A read counter that outputs a read counter value; a parallel-serial conversion circuit that converts the parallel data into output data in parallel / serial conversion in synchronization with the read clock signal based on the read counter value; and the write frame. A serial / parallel conversion circuit for a frame pulse that expands a pulse in parallel in synchronization with the write clock signal, and a parallel expanded frame pulse signal output from the serial / parallel conversion circuit for a frame pulse is phased to the read clock signal. And a crossover pulse signal generation circuit for creating a crossover pulse having a one-clock cycle width of the read clock signal at a position approximately at the center of the pulse position of the frame pulse signal subjected to parallel expansion. And then the ride A data phase conversion circuit, wherein a replacement pulse is supplied to the read counter as the read frame pulse. 2. A data phase conversion circuit that realizes data phase crossing by expanding input data in parallel, and is supplied from the outside in the same phase as the input data in synchronization with a writing frame pulse supplied from the outside. And a write counter that performs a counting operation according to the write clock signal and outputs a write counter value, and the input data is serial-parallel converted into parallel data in synchronization with the write clock signal based on the write counter value. In synchronization with the data serial-parallel conversion circuit and the read frame pulse, the count operation is performed by the read clock signal supplied from the outside.

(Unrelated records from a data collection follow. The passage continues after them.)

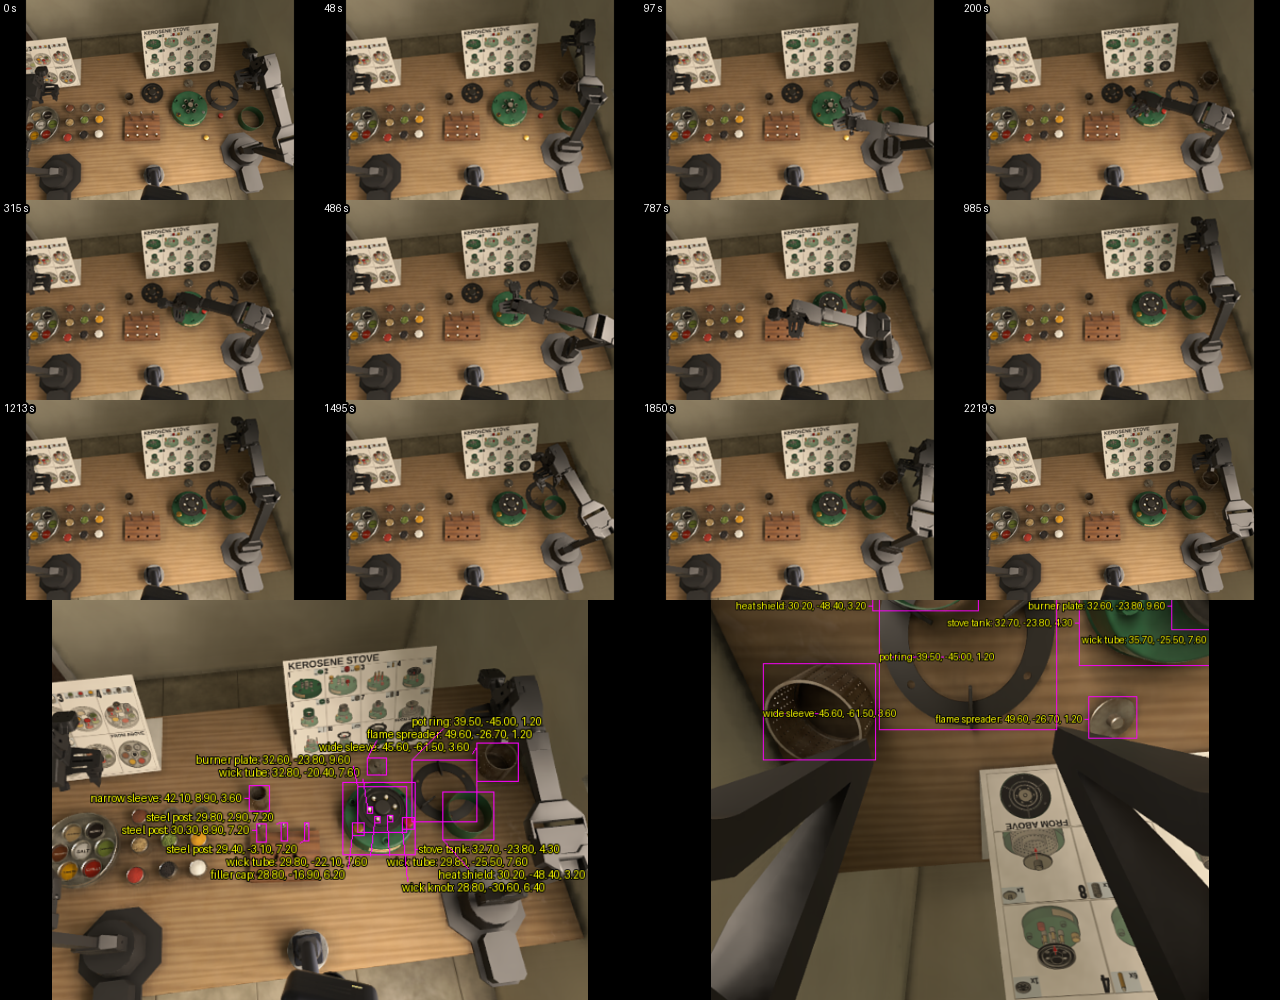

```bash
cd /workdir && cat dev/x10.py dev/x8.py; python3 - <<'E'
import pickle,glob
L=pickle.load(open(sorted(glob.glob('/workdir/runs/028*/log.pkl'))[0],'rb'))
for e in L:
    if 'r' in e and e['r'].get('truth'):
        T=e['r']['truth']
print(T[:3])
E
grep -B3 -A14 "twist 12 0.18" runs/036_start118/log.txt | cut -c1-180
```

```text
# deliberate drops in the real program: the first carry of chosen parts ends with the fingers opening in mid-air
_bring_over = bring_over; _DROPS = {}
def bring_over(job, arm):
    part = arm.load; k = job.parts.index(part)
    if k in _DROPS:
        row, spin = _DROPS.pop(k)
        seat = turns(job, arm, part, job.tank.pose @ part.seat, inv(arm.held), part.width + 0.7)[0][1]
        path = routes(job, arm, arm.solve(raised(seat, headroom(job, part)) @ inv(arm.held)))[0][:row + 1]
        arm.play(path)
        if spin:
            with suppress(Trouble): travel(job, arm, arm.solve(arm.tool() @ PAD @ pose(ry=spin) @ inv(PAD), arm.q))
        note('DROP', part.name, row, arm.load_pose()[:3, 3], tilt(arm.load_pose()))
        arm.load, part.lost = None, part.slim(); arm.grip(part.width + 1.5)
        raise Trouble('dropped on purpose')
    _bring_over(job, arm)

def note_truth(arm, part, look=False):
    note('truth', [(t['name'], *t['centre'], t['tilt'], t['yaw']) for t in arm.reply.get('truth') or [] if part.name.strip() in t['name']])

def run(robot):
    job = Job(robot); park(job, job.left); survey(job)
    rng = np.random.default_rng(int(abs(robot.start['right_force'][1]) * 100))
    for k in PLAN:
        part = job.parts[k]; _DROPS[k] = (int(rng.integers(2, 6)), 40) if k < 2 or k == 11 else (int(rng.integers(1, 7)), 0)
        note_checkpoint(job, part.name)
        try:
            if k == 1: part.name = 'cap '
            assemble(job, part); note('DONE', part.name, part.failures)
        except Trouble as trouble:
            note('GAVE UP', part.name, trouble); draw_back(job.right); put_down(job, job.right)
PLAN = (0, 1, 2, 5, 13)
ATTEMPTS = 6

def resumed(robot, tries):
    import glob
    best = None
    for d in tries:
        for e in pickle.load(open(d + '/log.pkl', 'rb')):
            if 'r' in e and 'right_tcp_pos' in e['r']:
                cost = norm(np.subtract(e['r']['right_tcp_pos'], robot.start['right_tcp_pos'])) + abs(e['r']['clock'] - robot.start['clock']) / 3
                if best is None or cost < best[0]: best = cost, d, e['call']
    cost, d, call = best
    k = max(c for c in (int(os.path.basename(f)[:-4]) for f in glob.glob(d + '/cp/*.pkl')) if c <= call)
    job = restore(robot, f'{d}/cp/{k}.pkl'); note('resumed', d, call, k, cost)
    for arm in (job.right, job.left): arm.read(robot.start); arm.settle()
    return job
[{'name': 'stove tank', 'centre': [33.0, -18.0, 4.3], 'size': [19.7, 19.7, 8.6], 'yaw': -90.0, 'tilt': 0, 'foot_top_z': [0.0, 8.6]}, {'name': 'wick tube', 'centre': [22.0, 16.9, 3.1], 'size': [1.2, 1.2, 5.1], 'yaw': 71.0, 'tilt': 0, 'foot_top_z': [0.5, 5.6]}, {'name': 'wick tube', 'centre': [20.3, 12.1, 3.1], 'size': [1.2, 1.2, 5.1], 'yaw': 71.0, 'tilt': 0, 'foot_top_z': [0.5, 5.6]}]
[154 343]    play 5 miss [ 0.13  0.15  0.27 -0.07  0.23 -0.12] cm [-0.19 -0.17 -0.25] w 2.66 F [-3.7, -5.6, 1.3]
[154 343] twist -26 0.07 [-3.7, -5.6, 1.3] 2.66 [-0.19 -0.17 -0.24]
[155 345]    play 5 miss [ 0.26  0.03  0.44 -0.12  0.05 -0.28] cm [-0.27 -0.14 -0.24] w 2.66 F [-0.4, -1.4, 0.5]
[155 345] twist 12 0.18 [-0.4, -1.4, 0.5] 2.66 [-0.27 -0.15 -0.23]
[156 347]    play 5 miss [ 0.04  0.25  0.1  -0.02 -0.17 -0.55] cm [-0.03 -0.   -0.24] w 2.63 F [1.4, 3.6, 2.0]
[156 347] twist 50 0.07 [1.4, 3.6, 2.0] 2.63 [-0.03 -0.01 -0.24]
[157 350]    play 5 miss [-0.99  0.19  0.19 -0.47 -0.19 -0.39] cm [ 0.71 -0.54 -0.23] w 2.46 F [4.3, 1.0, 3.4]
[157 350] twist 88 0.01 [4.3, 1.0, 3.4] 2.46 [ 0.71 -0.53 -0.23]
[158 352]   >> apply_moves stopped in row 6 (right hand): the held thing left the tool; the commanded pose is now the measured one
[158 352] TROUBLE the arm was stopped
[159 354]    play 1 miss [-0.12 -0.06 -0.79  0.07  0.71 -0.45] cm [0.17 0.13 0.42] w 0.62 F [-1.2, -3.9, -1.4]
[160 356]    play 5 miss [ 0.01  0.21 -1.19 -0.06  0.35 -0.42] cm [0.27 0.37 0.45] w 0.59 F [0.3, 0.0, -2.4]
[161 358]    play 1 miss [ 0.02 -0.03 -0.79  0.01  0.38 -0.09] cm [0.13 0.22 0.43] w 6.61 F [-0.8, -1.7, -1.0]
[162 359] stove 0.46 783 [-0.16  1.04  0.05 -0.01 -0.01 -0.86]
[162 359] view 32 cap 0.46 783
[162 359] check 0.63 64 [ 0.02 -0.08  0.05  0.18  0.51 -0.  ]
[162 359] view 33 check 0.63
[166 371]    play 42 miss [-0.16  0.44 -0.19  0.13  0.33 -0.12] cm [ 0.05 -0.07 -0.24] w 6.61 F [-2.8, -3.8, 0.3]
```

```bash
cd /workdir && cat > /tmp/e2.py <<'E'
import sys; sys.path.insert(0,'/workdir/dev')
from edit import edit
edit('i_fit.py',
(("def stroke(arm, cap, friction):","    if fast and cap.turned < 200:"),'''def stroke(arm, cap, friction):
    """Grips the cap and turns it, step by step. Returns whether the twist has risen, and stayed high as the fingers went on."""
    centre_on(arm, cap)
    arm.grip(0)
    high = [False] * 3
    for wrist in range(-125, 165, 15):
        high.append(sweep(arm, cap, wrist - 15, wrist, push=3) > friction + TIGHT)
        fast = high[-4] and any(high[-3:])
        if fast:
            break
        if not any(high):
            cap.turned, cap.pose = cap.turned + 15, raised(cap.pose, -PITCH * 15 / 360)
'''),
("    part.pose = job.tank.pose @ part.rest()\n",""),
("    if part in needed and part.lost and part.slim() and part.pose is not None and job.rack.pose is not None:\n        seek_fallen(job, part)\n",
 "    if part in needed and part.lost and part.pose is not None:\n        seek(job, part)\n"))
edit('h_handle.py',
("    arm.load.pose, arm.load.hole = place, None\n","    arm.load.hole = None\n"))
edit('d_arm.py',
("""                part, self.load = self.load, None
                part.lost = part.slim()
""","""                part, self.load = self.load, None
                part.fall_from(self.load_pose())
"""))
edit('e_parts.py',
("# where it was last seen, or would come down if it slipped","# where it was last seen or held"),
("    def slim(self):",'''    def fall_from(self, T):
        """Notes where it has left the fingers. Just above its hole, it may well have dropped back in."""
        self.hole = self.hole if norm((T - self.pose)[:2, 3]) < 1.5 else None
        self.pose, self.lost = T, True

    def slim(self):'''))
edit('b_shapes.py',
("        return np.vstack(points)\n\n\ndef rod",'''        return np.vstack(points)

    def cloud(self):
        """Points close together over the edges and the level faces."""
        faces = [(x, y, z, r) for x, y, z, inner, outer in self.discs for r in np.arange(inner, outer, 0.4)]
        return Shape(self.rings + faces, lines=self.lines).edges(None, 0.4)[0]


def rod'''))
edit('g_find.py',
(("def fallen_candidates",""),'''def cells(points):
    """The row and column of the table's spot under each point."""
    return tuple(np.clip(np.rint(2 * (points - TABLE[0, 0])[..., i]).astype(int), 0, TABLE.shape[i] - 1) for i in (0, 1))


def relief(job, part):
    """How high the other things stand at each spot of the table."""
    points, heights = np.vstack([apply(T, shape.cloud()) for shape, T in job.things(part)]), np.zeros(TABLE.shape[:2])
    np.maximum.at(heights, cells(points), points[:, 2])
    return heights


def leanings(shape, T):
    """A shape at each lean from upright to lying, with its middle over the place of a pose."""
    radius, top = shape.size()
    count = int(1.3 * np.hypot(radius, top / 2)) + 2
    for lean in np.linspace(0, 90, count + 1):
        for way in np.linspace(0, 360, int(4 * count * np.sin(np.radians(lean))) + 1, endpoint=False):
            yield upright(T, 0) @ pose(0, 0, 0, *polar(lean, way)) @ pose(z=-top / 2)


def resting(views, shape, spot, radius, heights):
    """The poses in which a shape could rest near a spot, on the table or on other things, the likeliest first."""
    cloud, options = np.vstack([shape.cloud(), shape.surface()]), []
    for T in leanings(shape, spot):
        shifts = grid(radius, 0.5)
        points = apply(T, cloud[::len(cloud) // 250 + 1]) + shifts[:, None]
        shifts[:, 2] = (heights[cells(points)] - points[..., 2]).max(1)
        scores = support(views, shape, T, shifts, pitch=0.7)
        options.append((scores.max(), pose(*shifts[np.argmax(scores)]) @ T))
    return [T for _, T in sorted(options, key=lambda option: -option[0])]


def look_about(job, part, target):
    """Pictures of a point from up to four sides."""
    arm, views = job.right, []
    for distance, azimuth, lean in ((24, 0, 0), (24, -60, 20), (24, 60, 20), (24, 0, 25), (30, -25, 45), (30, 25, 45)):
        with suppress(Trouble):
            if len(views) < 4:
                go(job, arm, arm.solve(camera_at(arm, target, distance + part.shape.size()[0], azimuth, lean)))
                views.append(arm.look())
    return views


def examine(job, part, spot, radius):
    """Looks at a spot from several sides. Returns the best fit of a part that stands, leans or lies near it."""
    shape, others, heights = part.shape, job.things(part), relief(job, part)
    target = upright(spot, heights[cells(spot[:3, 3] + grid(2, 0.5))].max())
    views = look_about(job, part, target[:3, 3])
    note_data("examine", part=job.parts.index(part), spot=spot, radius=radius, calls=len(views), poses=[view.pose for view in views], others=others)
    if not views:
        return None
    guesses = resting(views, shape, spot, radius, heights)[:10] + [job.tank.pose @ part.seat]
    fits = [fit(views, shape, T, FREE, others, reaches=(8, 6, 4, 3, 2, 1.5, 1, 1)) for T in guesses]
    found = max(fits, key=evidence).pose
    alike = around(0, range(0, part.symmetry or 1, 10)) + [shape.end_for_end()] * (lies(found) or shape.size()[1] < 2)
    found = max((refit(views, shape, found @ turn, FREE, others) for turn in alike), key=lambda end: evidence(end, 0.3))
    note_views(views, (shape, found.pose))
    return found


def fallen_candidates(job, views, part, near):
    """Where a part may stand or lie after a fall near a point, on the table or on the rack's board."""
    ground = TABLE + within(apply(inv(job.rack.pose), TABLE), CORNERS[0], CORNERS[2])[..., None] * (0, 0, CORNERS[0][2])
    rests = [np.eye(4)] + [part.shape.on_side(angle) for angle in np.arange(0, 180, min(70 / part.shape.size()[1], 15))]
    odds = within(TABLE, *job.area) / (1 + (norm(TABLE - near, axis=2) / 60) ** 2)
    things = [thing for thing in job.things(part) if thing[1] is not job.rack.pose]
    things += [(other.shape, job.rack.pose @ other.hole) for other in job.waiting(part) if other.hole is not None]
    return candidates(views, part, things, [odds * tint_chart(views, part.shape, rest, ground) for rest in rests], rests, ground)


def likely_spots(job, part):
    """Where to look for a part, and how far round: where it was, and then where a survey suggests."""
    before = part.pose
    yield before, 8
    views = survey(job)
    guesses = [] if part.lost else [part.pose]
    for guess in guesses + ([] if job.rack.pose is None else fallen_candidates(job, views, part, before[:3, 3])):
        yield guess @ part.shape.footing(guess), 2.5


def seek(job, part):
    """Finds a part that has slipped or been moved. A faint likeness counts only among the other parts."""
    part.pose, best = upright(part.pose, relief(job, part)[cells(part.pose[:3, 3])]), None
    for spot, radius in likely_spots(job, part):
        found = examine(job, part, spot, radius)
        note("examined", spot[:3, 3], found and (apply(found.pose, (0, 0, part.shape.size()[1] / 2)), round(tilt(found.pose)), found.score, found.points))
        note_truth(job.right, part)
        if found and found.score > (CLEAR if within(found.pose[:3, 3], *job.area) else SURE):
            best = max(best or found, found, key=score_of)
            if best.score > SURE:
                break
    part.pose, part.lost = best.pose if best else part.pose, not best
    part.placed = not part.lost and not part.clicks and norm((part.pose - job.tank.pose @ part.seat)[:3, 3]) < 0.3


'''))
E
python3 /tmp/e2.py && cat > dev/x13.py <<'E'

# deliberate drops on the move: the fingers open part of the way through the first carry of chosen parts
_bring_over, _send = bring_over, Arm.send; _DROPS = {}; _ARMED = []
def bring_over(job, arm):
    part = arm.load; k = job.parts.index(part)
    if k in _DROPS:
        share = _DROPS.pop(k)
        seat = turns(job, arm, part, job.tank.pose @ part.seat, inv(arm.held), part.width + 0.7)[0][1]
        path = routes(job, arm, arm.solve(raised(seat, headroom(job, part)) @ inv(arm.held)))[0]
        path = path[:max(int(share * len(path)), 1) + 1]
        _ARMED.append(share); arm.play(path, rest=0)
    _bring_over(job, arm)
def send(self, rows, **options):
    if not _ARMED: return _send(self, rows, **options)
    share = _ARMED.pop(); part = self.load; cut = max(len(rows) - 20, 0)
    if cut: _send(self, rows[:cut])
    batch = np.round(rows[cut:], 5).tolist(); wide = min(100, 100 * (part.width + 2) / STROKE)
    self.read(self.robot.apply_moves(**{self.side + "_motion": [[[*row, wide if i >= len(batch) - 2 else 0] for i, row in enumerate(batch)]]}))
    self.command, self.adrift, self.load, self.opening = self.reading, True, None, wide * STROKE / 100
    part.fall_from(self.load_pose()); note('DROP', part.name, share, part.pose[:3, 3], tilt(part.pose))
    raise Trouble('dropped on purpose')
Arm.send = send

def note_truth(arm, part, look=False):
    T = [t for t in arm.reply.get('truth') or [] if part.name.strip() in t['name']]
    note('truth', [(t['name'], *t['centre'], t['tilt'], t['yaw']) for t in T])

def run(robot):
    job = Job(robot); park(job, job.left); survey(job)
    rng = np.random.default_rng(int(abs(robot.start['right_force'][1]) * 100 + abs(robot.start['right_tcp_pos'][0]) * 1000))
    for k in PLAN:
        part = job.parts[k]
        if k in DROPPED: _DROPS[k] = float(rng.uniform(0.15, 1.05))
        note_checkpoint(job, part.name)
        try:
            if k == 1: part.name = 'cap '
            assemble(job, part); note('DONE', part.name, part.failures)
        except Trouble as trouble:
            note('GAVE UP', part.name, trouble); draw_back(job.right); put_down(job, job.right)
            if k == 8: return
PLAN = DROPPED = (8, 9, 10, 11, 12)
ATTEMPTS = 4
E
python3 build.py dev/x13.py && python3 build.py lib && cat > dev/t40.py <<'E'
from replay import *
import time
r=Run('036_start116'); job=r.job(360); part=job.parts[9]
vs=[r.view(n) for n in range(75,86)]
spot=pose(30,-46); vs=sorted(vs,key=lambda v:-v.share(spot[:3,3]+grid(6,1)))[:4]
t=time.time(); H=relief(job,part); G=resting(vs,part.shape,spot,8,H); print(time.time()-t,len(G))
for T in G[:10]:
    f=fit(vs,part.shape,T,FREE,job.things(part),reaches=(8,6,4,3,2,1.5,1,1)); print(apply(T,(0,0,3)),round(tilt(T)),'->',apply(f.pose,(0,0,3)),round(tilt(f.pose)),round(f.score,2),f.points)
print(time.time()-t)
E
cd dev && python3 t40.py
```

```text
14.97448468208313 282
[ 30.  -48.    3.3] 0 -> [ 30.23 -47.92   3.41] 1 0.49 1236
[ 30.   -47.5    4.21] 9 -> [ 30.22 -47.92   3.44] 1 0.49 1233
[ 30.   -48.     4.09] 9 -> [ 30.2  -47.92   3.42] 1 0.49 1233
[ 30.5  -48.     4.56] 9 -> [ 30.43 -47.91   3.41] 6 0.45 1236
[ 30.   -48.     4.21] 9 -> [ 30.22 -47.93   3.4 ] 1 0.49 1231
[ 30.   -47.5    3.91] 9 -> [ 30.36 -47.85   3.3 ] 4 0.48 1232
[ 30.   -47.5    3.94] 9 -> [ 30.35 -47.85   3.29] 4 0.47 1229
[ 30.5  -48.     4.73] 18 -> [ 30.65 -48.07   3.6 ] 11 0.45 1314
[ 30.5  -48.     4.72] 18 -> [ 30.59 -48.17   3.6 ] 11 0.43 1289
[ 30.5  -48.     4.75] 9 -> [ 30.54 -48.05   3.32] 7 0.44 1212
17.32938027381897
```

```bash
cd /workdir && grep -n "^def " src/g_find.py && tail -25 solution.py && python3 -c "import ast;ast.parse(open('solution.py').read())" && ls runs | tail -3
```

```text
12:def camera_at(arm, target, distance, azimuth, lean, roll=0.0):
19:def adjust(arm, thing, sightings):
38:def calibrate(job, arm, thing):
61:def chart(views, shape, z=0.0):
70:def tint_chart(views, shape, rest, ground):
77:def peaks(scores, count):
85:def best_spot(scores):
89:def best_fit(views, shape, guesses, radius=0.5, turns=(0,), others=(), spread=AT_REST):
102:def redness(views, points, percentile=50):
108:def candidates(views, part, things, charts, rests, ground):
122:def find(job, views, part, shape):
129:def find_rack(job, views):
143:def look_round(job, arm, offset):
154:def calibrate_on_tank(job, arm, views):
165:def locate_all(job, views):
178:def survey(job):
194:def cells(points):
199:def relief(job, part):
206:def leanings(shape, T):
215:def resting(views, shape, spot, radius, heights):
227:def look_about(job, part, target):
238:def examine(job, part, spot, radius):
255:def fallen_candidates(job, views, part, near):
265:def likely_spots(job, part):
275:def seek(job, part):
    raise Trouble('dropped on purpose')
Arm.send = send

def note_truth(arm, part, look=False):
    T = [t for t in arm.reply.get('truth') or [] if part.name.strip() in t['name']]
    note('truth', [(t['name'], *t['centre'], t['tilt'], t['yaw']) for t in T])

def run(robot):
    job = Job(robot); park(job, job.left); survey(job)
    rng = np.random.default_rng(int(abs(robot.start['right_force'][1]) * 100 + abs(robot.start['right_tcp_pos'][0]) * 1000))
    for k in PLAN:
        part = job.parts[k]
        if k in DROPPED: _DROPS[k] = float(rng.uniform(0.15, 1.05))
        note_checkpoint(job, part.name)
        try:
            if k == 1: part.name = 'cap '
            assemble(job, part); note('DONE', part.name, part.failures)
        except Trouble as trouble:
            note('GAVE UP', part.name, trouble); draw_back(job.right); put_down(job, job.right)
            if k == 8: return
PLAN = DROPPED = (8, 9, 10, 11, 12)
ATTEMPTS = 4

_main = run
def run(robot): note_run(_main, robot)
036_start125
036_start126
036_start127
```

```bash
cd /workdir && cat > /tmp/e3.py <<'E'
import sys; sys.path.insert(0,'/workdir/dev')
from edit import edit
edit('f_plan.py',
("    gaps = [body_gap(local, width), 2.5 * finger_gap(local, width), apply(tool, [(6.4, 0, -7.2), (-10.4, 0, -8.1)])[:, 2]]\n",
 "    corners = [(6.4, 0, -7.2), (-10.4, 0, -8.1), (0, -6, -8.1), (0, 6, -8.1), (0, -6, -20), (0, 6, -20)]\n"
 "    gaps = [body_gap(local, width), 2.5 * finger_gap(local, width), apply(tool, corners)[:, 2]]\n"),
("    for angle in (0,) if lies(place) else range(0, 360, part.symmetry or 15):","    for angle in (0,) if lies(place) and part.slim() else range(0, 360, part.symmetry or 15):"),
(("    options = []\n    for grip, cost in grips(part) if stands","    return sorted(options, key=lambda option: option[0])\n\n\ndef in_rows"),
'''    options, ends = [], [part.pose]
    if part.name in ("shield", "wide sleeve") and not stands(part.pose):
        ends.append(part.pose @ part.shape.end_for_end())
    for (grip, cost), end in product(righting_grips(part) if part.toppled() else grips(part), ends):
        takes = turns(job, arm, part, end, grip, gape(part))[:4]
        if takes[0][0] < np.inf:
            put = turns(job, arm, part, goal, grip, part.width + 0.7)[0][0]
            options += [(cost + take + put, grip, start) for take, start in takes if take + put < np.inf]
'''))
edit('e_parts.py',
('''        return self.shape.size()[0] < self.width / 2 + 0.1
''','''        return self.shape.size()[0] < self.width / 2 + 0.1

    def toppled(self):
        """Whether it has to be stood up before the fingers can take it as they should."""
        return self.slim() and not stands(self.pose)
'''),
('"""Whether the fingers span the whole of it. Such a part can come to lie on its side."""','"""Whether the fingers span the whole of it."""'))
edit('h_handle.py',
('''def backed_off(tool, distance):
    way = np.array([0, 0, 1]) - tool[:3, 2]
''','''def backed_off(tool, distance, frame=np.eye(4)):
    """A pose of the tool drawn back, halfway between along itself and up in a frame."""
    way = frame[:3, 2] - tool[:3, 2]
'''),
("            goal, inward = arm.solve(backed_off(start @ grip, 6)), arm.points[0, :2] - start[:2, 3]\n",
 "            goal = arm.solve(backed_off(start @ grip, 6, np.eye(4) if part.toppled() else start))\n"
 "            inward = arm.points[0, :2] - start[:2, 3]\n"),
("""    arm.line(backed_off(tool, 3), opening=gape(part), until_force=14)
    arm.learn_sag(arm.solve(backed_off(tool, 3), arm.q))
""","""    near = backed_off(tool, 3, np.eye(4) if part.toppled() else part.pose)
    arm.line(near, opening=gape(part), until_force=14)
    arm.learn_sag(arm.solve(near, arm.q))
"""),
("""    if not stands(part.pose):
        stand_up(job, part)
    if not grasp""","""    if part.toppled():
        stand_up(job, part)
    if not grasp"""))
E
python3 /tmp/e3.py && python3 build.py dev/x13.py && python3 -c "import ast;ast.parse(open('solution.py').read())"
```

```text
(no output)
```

A read counter that outputs a read counter value; a parallel-serial conversion circuit that converts the parallel data into output data in parallel / serial conversion in synchronization with the read clock signal based on the read counter value; and the write frame. A serial / parallel conversion circuit for a frame pulse that expands a pulse in parallel in synchronization with the write clock signal, and a parallel expanded frame pulse signal output from the serial / parallel conversion circuit for a frame pulse is phased to the read clock signal. A crossover pulse signal generation circuit for crossovering and creating a crossover pulse having a one-clock cycle width of the read clock signal at a position approximately at the center of the pulse position of the frame pulse signal expanded in parallel; Readout power A window pulse generation circuit that creates a window pulse by decoding the counter value; and, when the replacement pulse deviates from the window pulse, supplies the readout frame pulse to the readout counter and absorbs the transition timing variation. And a data phase conversion circuit.